A walk in the mud
Paul Pitcher – Guatemala
Paul Pitcher – Guatemala
A reflection from December…
Little did I know what Mother Nature had in store for us as the pickup truck hustled around the hairpin turns dug into the side of the mountain or huffed and puffed up a steep rut-filled incline. It still didn’t click in my mind as the mist began to settle around us, the tiny little droplets beginning to mount upon the brim of my hat. That mist transformed into rain, a rain that appeared to not have an ending point, that seemed to suck the soul out of everything it touched. It was the first time I had felt the rain with such a dark and ominous presence. Usually the rain means life to me and I skip along under its company. The last time I ventured up into these mountains the rain was so intense that the paths were like rivers under my feet, but on that trip the sun eventually came out. But this time when I arrived a few hours later at the small community I found out that it had been raining for 3 consecutive weeks, that the villagers had not seen the sun…It had taken us a good while to reach the village, much longer than my usual sprint down the trails, through the valleys, and up into the hills. This time the paths were not rivers, the paths were full of more mud than I have ever seen. Sink holes that swallowed feet and hiking boots whole and wouldn’t let them go without a fight. Once you were able to extract your boot from one of these carelessly arranged traps that spanned from one side of the path to the other, you found that your boots no longer looked like boots; their form only slightly resembling a shoe and looking more like a square slimy adobe brick; their distinctive colors were now just a dull shade of brown matching the color of your pant legs. And all the time with the rain soaking everything.

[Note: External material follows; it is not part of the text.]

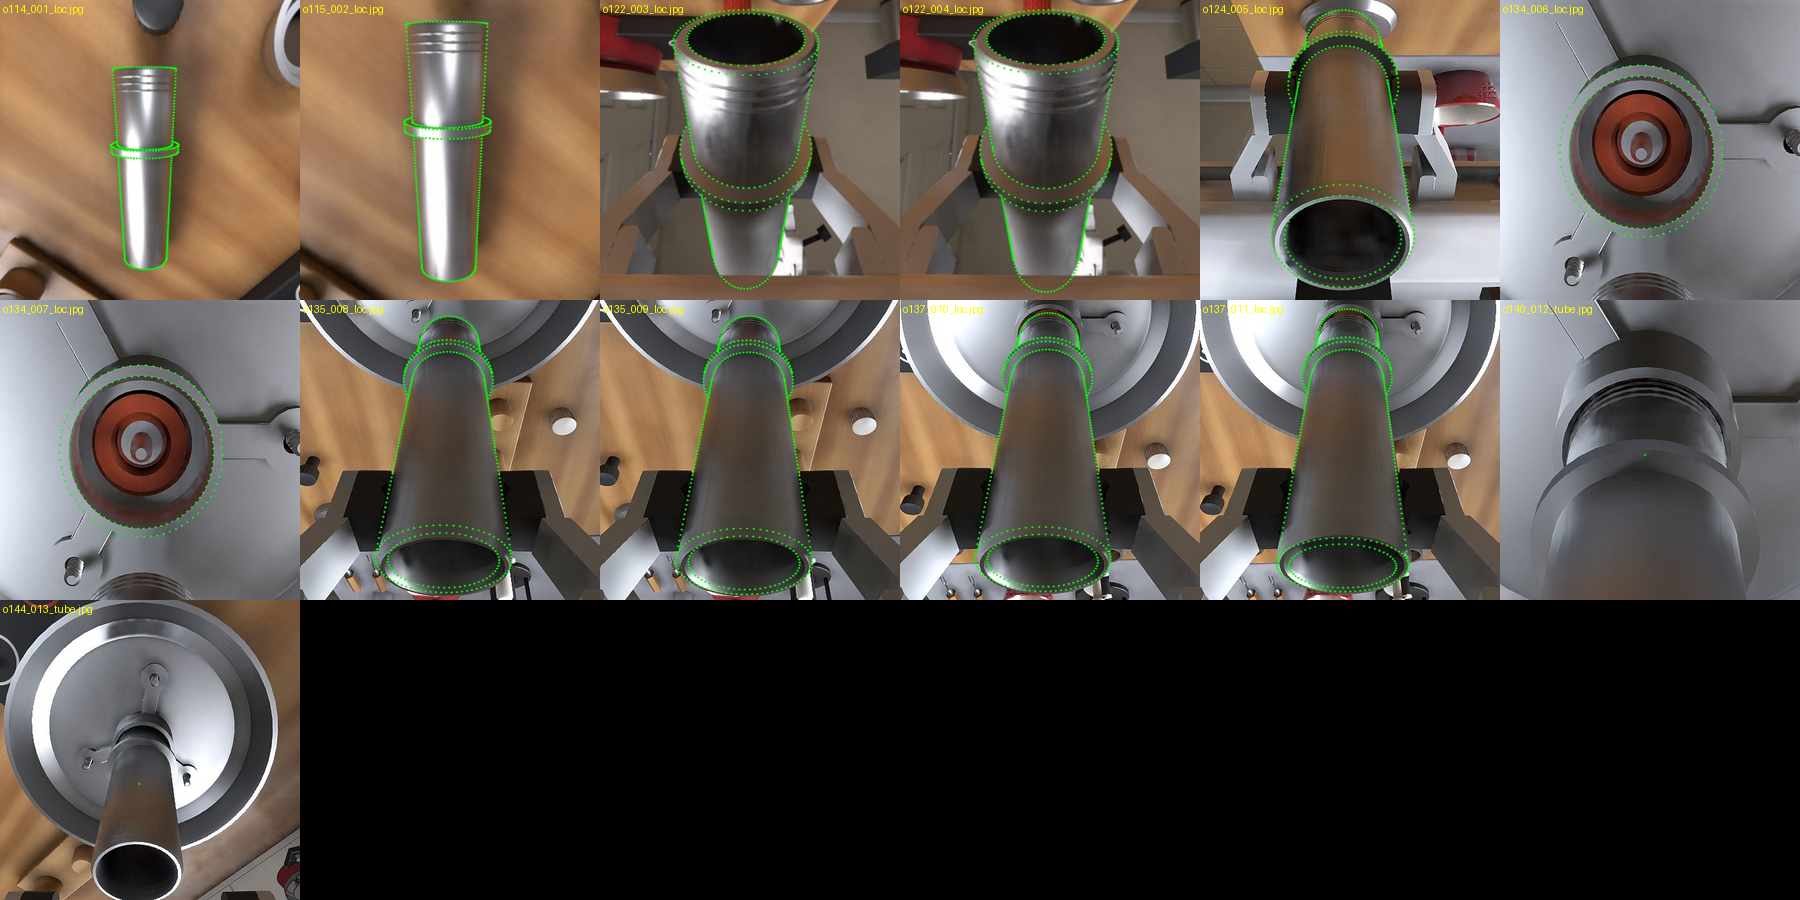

This is how I entered the village of Saq Ja’ that I have been to many times for what may be my last visit in this stage of my life. And that is where the real rain begins to pour down. Rain can mean so many things as I look at the two years of my life here and the history of Guatemala. From the actual rain that caused massive mud slides and cave-ins killing thousands in October; to the rains of war and terror punctuated by the massacres in the 1980s; to the tears that fall inside my heart as I watch the children wallow in poverty; to the actual rains which dominate the country from November through April and sometimes make it hard to live, work, or smile; and to the difficulties I am dealing with as I prepare to exit this stage of my life…the rain comes tumbling down…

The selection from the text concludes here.